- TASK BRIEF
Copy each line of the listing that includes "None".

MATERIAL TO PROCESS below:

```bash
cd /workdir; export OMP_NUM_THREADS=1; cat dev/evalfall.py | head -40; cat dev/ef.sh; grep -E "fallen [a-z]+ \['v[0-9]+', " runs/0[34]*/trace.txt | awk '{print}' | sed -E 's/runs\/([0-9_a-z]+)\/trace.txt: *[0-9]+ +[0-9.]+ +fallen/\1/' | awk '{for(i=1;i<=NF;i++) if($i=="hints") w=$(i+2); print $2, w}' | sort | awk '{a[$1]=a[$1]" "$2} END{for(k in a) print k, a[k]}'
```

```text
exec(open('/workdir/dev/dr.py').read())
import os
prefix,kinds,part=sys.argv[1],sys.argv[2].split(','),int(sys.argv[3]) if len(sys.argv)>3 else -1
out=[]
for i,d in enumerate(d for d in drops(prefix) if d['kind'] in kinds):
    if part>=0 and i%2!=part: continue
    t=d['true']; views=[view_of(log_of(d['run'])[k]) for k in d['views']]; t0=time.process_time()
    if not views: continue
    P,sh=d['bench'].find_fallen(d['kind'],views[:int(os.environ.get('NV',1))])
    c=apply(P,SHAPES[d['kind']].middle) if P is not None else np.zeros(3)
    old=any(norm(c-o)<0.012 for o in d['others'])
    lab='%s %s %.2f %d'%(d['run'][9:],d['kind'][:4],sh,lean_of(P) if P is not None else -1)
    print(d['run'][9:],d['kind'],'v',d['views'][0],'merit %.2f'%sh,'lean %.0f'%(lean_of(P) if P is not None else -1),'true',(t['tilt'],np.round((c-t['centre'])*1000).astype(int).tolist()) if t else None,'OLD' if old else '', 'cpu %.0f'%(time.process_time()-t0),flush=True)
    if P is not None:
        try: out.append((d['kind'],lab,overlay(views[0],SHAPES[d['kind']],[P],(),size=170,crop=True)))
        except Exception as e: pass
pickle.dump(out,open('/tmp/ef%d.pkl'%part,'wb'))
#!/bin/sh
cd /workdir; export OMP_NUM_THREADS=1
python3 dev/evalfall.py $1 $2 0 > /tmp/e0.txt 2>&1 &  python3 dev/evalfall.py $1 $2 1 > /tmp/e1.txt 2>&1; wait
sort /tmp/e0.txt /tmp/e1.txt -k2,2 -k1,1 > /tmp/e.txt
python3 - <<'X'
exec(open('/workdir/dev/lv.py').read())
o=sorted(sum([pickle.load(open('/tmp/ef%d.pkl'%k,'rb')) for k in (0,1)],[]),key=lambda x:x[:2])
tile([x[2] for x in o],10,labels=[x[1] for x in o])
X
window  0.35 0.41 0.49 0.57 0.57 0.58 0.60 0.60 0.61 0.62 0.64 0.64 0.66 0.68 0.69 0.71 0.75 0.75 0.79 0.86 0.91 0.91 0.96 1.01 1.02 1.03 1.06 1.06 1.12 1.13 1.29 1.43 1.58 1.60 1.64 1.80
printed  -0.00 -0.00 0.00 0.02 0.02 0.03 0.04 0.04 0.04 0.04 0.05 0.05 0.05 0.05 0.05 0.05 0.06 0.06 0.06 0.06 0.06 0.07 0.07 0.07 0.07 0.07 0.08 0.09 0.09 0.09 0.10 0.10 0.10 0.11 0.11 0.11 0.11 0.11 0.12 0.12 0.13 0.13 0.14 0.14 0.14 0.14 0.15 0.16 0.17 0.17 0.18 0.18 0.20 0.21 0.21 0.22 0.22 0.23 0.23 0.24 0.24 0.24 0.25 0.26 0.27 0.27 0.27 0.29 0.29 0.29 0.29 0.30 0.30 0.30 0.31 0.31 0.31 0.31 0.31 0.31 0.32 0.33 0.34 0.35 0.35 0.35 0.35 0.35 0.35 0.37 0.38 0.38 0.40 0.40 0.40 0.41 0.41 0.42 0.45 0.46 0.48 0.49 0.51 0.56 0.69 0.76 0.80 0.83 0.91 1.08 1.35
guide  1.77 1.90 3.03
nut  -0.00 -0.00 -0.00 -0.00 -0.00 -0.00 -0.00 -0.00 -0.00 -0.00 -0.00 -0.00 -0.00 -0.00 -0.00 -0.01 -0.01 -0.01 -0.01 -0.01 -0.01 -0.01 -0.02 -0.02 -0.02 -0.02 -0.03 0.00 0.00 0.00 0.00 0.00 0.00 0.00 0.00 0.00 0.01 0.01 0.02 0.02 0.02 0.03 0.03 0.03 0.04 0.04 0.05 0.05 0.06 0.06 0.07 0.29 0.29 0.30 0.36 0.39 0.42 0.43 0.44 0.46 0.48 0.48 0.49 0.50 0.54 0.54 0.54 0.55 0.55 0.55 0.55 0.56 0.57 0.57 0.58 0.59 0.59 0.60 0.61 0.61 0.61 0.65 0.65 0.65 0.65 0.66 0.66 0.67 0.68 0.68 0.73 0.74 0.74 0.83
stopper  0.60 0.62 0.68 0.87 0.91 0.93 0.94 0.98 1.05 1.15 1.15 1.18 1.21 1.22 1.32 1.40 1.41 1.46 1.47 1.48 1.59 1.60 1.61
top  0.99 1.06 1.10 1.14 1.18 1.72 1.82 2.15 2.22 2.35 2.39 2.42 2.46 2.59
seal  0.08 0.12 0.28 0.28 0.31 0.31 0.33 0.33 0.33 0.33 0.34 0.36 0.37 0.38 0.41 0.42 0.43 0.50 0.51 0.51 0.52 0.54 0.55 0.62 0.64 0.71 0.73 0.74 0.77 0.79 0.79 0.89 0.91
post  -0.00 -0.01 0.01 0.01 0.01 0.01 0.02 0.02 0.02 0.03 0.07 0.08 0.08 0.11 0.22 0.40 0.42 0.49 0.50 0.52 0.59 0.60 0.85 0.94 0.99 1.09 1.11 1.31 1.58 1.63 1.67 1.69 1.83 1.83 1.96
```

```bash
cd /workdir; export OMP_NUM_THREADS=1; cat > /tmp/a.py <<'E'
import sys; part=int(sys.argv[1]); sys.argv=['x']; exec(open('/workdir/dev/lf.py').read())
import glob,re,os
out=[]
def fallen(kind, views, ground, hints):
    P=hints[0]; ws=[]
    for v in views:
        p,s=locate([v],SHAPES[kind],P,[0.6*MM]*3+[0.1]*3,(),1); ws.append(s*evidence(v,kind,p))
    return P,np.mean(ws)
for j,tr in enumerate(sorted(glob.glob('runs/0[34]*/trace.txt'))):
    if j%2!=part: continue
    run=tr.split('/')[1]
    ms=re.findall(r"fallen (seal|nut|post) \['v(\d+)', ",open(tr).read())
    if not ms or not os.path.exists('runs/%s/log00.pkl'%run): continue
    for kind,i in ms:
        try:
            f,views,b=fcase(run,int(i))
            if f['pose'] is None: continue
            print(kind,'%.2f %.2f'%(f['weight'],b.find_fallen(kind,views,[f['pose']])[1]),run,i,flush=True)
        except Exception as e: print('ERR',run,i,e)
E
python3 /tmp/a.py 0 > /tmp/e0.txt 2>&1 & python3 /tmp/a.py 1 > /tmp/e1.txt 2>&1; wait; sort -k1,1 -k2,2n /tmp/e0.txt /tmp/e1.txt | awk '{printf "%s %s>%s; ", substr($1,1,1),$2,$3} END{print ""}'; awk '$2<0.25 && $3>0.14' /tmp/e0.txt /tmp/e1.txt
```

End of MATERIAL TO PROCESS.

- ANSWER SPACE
    c=apply(P,SHAPES[d['kind']].middle) if P is not None else np.zeros(3)
    lab='%s %s %.2f %d'%(d['run'][9:],d['kind'][:4],sh,lean_of(P) if P is not None else -1)
    print(d['run'][9:],d['kind'],'v',d['views'][0],'merit %.2f'%sh,'lean %.0f'%(lean_of(P) if P is not None else -1),'true',(t['tilt'],np.round((c-t['centre'])*1000).astype(int).tolist()) if t else None,'OLD' if old else '', 'cpu %.0f'%(time.process_time()-t0),flush=True)
    if P is not None:
            if f['pose'] is None: continue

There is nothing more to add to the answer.